ELWATAN-ALHABIB
lundi 24 mars 2014
 
L'OBSTRUCTION DE L'ESPACE-NATION 
 
 
 
 
 
par K. Selim
La stabilité est une vue de l'esprit, il n'y a que du mouvement : on progresse ou on régresse, on crée de la valeur ou on la dilapide. La défense d'un statuquo politique peut servir des intérêts restreints, elle dessert un pays en reportant les changements nécessaires aux moments les plus délicats. «Que l'idée est sublime, Que la révolution est grande, Que l'Etat est petit !». En ces temps où beaucoup d'Algériens sont déroutés et anxieux, difficile de ne pas songer à ces vers du grand Mahmoud Darwiche.

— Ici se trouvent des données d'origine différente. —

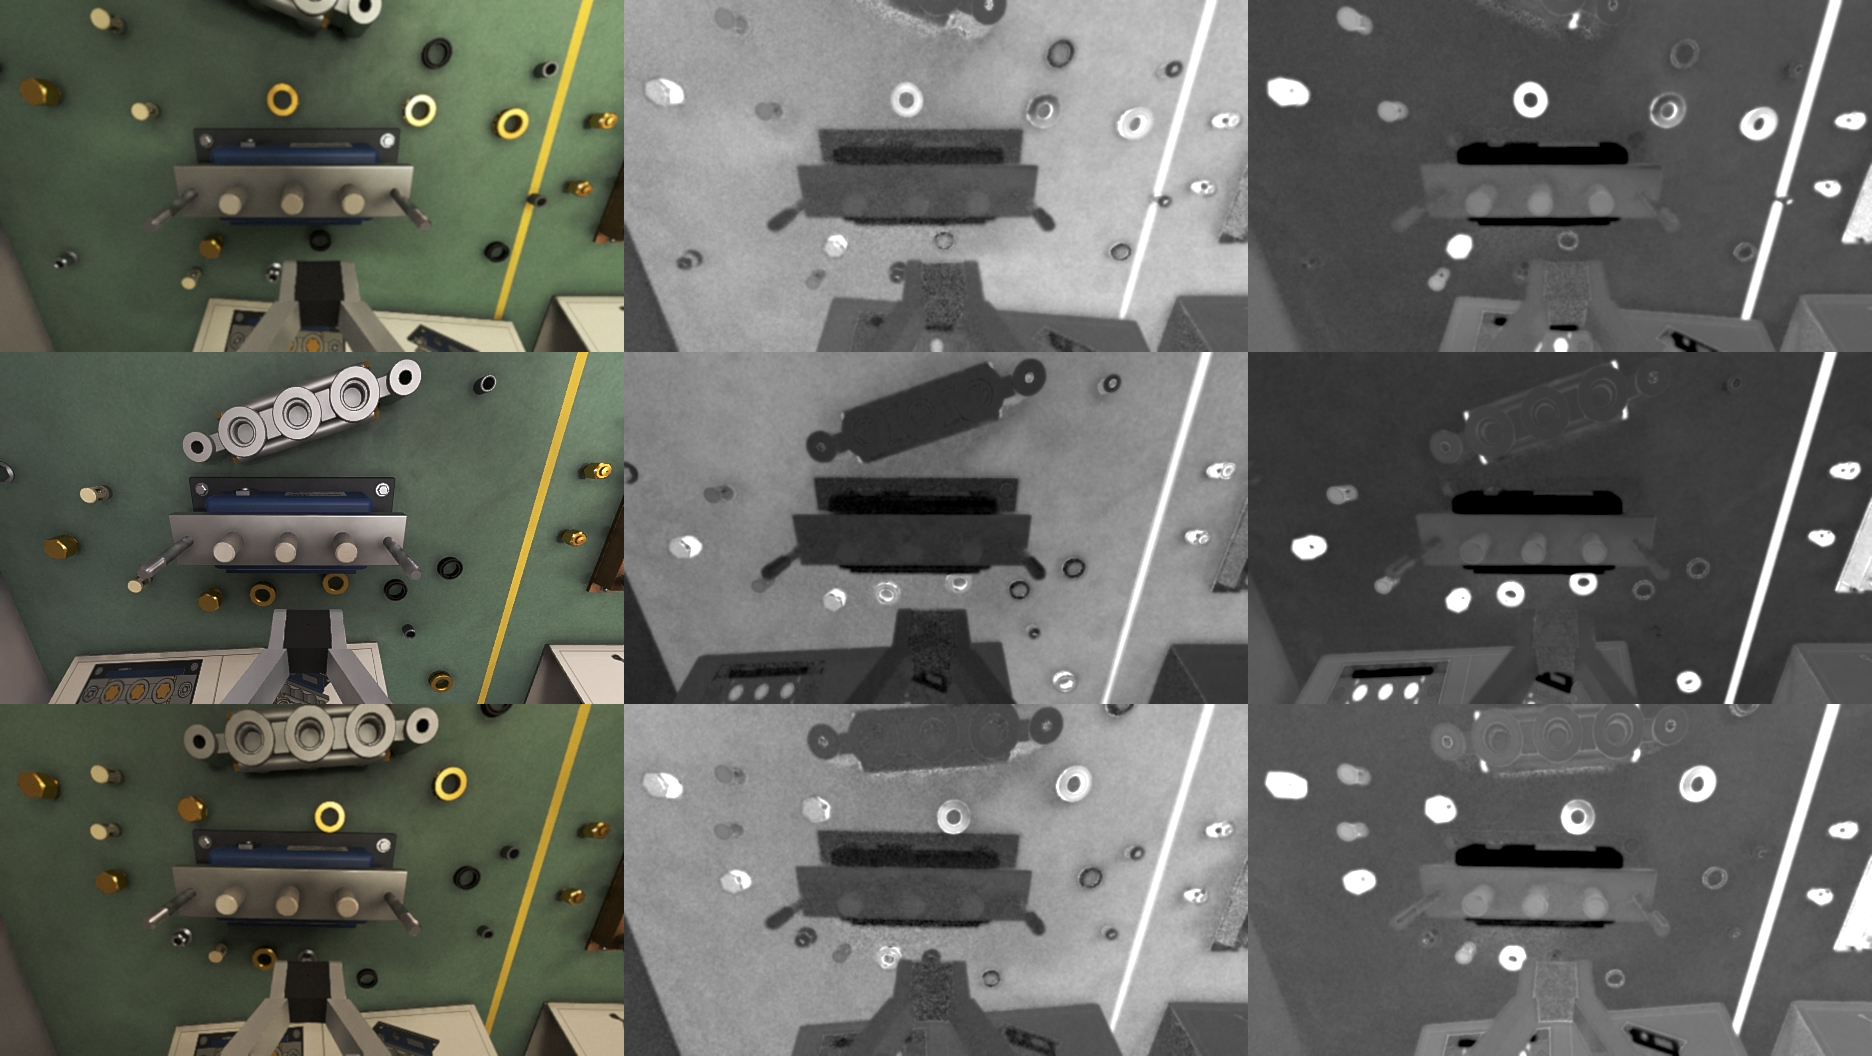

Pour une nation qui s'arrache à l'adversité, à la négation, l'Etat devient nécessairement trop petit quand il s'éloigne de l'idée qui a donné son sens et son sang à la révolution : la liberté pour les Algériens. Et le rêve d'un retour d'Etat qui défende cette liberté et renforce son mouvement vers le progrès. Pourquoi les Algériens s'inquiètent ? Tout simplement qu'ils observent, sous les soporifiques d'une aisance financière qui n'a rien de durable, une accumulation des signaux cliniques de la régression. Pourquoi assistons-nous à des affrontements entre Algériens à Ghardaïa ? Parce que les conditions ont été créées pour que des jeunes ne se pensent plus en Algériens mais en Mozabites ou Chaambi, en ibadites ou malékites ! Pourquoi à Constantine des bandes se font la guerre à la cité Ali Mendjeli ? Parce qu'ils ne se pensent plus ni Algériens, ni même Constantinois ! Ils ne sont plus que la bande de Fedj Errih contre la bande d'Oued El Had. Ces «guerriers» ne savent probablement pas grand-chose d'Ali Mendjeli et encore moins de «l'idée sublime» qui a porté son combat et celui de sa génération.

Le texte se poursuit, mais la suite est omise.